Richard. – Dick! pois assim queres matar-me? assim queres ver-me morrer? Não tens pena de mim? Dick! Fui eu quem te trouxe ao peito, eu… Olha que sou a pobre Kate Simpleton. Dick! Dick! Livra-me destes demónios, que me querem afogar. Que mal te faço eu para me deixares morrer? Larguem-me!

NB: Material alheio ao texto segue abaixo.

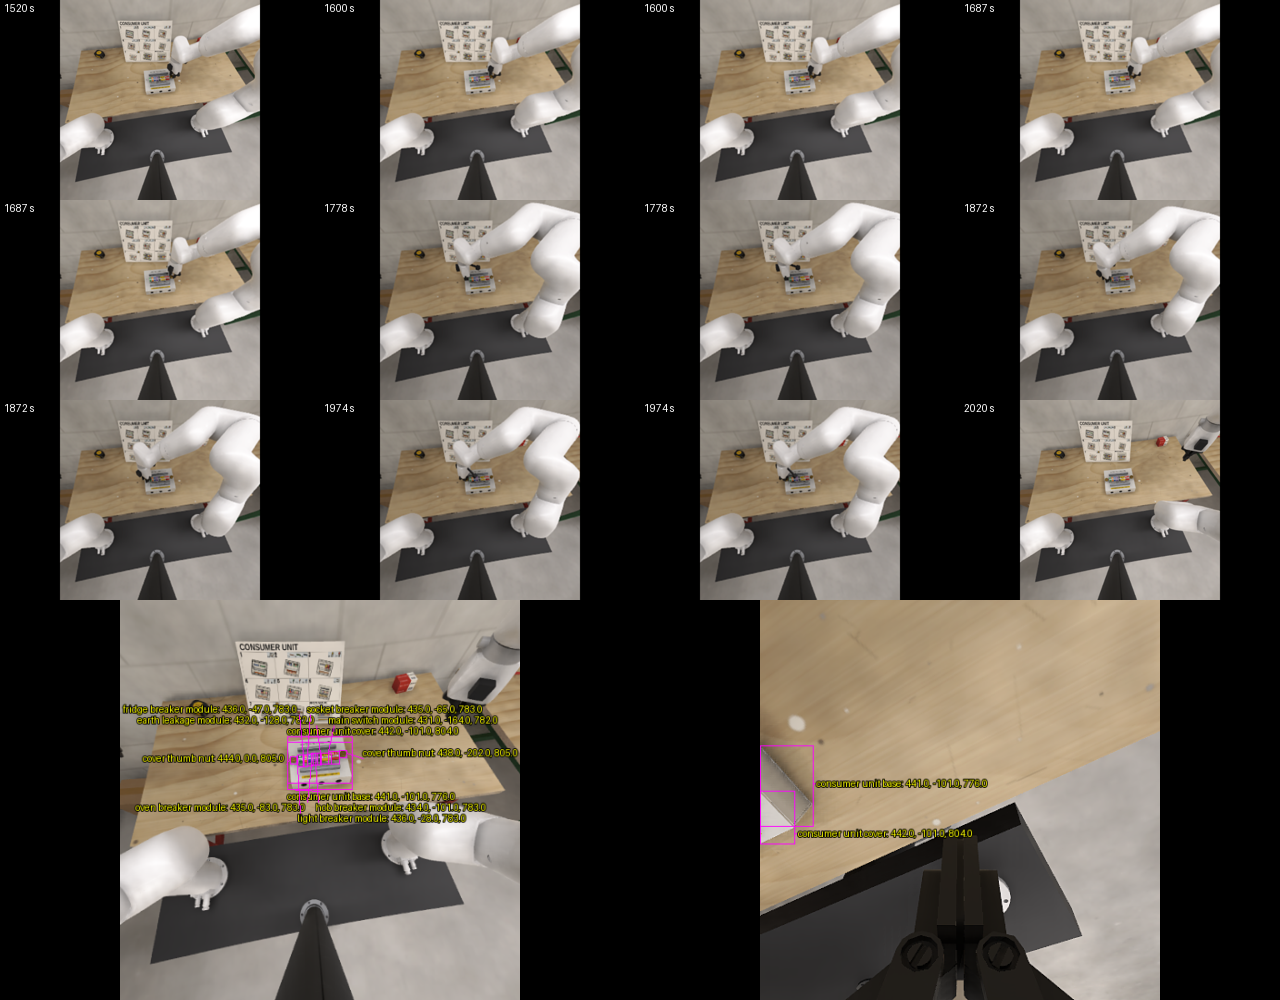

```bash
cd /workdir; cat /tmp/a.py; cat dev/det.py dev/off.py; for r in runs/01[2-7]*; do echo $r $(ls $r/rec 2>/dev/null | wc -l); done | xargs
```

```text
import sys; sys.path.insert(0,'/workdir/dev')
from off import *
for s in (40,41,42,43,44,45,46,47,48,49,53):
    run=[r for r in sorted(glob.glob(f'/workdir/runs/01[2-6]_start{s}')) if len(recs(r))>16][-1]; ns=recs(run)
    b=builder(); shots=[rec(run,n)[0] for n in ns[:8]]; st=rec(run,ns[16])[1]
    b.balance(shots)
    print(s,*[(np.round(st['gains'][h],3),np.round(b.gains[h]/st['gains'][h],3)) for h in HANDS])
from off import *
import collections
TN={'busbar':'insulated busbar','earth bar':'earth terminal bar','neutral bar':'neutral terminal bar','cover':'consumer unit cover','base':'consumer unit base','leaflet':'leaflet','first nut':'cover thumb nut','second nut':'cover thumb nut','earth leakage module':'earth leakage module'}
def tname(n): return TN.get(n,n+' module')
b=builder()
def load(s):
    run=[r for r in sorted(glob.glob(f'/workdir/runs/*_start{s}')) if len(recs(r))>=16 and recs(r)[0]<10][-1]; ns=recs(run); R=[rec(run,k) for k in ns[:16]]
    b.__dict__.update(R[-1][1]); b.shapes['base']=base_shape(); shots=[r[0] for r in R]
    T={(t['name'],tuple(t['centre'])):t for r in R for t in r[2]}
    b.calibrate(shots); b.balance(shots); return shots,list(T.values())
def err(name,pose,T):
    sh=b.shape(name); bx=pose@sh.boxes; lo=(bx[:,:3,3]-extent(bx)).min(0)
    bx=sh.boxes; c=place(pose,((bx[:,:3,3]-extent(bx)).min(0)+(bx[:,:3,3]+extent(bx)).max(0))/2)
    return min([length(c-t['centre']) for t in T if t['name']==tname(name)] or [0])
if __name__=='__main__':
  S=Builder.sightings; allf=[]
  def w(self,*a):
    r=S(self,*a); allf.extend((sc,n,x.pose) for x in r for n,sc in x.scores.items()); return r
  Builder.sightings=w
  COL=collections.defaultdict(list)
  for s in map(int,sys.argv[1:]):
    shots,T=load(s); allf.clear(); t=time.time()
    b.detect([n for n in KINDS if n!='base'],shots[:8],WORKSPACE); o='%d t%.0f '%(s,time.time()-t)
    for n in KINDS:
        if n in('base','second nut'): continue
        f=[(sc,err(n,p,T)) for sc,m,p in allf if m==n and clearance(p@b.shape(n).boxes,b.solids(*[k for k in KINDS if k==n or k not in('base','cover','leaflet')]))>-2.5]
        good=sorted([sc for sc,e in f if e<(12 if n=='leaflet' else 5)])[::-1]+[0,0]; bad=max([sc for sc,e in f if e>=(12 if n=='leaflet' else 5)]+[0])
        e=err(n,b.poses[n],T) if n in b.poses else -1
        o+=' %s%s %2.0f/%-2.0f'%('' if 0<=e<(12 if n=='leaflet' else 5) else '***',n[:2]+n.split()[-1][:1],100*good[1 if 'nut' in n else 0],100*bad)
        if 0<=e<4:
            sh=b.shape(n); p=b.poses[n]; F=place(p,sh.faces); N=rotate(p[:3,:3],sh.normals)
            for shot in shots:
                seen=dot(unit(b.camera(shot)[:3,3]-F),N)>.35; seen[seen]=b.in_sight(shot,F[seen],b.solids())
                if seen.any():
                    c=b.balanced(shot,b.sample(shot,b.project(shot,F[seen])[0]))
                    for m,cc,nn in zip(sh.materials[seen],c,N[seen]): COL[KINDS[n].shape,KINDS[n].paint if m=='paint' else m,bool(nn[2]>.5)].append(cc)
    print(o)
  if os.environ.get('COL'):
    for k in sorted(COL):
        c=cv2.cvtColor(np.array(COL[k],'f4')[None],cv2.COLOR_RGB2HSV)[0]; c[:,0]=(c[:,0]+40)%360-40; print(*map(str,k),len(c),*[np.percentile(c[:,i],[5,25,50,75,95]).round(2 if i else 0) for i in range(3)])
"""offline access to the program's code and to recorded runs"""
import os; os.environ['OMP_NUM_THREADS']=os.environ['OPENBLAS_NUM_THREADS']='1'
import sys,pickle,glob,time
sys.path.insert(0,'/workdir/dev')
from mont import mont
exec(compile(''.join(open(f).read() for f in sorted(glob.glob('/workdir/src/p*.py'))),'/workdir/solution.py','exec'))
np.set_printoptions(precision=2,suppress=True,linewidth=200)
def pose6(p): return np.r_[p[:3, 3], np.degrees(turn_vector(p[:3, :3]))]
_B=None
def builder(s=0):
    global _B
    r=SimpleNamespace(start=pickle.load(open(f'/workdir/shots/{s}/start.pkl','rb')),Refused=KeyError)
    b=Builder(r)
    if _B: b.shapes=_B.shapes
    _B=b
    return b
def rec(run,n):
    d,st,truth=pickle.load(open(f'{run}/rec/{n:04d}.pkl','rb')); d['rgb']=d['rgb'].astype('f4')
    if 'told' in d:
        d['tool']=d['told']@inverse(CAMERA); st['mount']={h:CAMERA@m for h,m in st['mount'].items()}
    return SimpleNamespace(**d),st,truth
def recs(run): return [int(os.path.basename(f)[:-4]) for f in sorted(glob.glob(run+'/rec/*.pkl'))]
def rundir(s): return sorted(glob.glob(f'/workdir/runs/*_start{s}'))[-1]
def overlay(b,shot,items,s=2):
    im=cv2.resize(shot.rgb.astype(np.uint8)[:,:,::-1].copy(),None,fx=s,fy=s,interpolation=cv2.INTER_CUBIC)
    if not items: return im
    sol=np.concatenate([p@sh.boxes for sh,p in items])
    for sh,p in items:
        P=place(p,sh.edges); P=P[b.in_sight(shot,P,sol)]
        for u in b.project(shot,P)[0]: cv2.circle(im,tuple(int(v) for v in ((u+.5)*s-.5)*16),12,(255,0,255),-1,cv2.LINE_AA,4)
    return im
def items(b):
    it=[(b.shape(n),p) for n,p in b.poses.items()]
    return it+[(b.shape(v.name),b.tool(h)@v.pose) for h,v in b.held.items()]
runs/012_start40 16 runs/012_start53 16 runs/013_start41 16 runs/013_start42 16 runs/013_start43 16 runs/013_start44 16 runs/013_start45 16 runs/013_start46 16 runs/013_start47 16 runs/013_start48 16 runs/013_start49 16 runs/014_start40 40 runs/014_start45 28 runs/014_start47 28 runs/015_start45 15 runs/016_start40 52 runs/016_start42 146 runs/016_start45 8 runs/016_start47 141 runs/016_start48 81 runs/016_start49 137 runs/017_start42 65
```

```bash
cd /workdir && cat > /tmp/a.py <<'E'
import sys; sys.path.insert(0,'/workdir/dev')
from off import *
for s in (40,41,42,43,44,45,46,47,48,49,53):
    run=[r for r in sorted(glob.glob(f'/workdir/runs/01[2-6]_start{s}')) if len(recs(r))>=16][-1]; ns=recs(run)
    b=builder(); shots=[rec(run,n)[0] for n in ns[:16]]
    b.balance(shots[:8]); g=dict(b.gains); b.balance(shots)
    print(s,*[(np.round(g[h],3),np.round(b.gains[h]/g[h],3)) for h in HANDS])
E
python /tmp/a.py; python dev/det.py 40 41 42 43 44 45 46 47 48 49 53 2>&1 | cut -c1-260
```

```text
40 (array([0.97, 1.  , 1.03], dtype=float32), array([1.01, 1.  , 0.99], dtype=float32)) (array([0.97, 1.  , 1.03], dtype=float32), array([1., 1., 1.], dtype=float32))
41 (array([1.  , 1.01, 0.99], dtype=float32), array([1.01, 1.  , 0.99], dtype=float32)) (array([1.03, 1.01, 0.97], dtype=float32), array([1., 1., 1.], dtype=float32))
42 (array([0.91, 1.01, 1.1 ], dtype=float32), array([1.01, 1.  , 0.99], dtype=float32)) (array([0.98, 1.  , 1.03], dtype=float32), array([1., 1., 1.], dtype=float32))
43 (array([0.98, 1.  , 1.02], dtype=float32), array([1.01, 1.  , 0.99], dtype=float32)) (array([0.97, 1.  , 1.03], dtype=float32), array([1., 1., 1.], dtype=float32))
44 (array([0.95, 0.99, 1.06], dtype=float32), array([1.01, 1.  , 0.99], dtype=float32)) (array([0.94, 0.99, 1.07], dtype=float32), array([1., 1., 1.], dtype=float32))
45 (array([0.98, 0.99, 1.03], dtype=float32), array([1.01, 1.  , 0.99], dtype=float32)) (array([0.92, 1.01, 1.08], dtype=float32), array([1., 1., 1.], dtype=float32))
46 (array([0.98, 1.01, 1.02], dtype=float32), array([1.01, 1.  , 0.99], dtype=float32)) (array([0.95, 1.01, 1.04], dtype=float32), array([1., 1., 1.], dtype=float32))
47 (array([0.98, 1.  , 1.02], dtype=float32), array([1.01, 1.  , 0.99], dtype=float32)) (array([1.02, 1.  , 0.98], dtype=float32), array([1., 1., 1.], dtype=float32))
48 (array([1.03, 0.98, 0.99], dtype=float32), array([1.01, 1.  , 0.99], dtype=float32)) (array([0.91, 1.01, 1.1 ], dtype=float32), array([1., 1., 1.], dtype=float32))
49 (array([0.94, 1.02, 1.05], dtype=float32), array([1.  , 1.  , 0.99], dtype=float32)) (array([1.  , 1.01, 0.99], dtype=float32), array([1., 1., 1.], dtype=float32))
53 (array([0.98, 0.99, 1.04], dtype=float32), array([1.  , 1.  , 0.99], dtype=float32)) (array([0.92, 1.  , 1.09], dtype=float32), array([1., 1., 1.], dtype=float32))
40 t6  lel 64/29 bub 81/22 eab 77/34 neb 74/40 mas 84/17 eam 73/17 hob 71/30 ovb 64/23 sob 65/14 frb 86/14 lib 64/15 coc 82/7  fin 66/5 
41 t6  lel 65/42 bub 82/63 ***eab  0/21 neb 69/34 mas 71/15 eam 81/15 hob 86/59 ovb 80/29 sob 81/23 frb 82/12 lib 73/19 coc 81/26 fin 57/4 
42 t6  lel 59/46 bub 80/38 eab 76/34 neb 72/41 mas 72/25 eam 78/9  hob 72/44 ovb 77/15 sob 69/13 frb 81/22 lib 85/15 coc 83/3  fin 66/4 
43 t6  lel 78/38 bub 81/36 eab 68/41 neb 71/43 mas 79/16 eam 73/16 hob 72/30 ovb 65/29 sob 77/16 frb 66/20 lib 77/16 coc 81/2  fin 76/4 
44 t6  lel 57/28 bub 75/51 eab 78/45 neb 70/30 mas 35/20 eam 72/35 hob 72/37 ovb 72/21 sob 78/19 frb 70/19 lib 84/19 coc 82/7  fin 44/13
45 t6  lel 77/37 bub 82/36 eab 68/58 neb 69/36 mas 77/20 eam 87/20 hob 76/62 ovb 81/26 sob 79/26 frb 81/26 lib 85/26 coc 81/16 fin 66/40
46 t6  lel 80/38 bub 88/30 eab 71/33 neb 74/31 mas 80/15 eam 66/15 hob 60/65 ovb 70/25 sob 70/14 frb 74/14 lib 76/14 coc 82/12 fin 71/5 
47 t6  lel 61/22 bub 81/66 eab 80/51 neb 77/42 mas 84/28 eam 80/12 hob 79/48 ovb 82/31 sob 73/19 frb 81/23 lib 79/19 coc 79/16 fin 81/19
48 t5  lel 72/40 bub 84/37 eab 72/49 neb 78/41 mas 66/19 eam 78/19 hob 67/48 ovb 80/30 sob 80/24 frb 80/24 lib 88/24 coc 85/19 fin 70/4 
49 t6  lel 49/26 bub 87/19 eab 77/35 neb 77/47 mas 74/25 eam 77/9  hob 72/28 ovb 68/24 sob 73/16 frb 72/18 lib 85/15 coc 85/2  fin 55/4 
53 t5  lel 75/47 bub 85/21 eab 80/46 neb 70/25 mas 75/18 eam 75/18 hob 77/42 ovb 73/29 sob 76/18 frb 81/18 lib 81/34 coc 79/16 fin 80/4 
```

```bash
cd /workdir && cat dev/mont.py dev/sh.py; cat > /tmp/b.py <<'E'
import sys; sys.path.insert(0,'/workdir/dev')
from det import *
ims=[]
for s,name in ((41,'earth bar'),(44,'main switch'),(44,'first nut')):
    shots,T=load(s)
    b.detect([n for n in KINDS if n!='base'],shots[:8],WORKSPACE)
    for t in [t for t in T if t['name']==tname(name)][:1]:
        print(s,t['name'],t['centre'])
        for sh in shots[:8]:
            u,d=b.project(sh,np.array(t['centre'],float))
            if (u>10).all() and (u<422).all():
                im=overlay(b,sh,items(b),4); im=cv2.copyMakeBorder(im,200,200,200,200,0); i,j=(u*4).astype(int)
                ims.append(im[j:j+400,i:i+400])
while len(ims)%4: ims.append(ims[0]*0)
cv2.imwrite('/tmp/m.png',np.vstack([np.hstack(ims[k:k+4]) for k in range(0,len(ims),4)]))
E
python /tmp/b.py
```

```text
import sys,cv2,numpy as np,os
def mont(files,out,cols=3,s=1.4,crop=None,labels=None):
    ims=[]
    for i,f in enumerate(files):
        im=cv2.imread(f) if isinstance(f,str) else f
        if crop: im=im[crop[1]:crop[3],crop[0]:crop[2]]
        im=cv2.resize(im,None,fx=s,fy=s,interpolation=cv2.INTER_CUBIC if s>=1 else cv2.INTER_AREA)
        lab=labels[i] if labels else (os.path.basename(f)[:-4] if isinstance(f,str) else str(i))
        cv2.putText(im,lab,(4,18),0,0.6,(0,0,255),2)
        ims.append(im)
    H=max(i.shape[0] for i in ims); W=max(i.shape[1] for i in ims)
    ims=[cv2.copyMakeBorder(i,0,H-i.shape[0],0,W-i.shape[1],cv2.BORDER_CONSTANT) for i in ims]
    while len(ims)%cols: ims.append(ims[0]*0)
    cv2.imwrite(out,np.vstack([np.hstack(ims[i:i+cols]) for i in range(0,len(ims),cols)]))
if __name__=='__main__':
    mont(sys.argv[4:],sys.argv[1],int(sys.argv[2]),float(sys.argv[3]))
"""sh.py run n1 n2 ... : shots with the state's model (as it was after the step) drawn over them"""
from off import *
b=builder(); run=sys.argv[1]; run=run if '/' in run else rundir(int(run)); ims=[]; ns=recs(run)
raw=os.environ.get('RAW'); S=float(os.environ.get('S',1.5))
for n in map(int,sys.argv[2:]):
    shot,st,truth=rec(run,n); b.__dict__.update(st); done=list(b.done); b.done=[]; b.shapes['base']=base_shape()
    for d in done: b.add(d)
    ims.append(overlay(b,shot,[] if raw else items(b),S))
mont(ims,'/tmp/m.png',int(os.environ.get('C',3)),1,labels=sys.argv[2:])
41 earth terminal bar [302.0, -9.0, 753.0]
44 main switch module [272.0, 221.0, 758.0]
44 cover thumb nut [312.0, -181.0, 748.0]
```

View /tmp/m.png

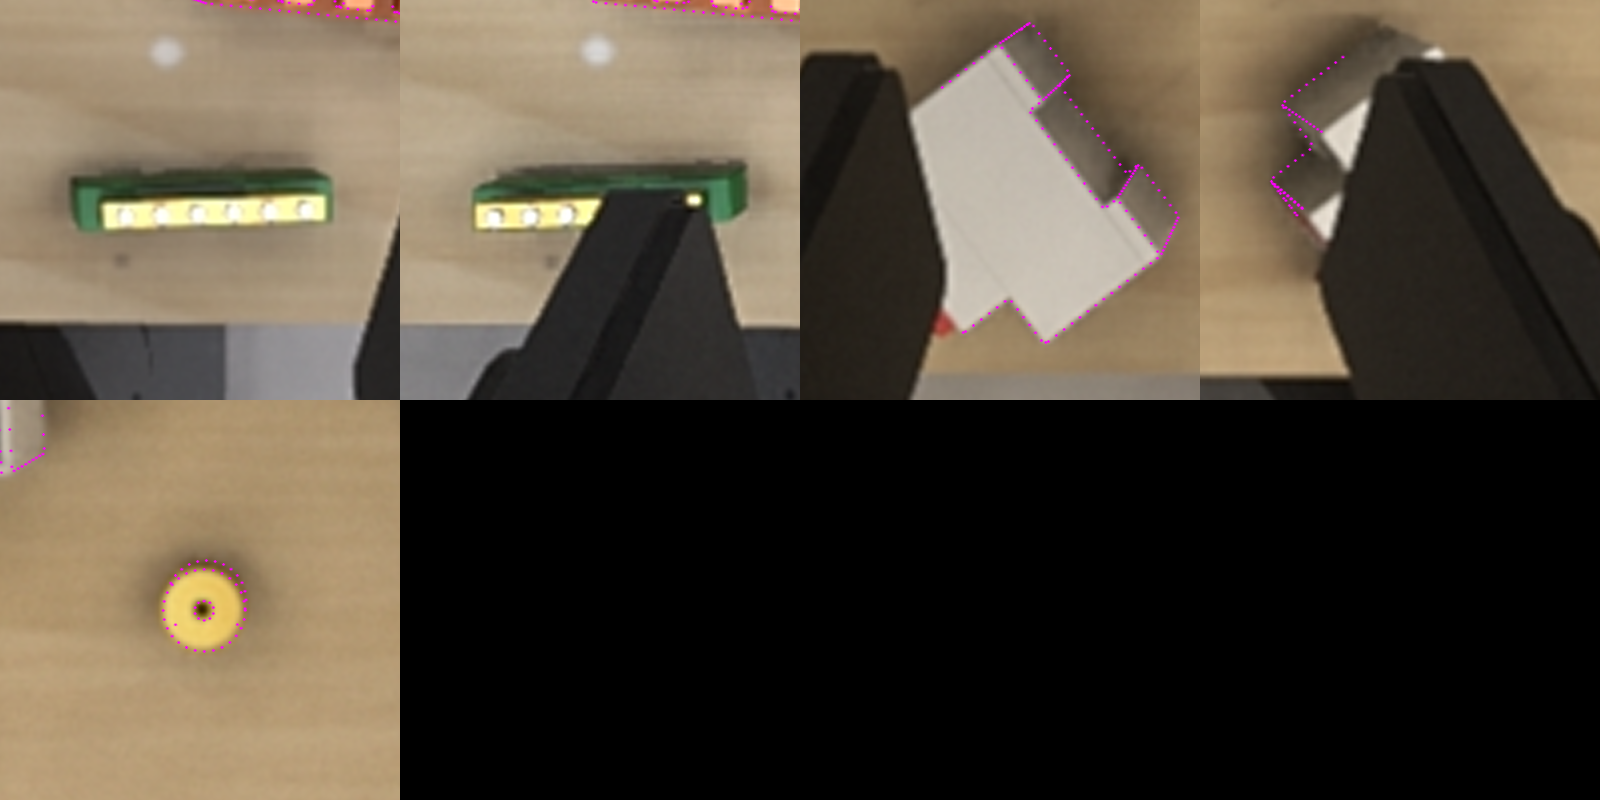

E por um esforço inesperado daqueles braços emaciados e fracos, soltou os punhos das mãos que os seguravam e, levando-os às faces, feria-se no rosto encarquilhado e contraído.
Nisto entrou Jenny no quarto.
A velha apoderara-se de uma faca, que por descuido lhe tinham deixado ao alcance da mão.
Jenny fez sinal às criadas para que se afastassem do leito e aproximou-se dele.
– Cuidado, miss Jenny! – disse a despenseira, gorda, ruiva e sardenta matrona inglesa, que suava ainda com o esforço que sustentara.
– Cautela, menina! – repetiu a outra criada, musculosa portuguesa dos arredores da Maia. – Olhe que ela é perigosa nestas ocasiões.
Jenny não as atendeu.
Chegou-se ao leito da velha demente e pousou-lhe nos pulsos as mãos, delicadas e débeis.
A velha estremeceu e fitou nela o olhar espantado e ameaçador.
– Bons dias, Kate – disse-lhe afavelmente Jenny, sem que no rosto, risonho e sereno, se desenhasse a menor sombra de receio.
Kate ficou a olhá-la por algum tempo daquela maneira.
– Então que ruindade é esta hoje, Kate? Nem me conheces?
A velha principiou a sossegar; conservava-se porém ainda muda, e não desviava de Jenny os olhos espantados.
– Não me conheces, ama? – continuou esta, em tom mais afectuoso. – Kate, então? Já nem queres conhecer a Jenny?
O rosto da octogenária iluminou-se com um sorriso estranho, selvagem quase; a cabeça principiou a agitar-se-lhe em movimento afirmativo, que, pouco a pouco, aumentou de velocidade, até à rapidez de certos desordenados gestos próprios daqueles estados de espírito; a mão soltou a faca que ainda segurava.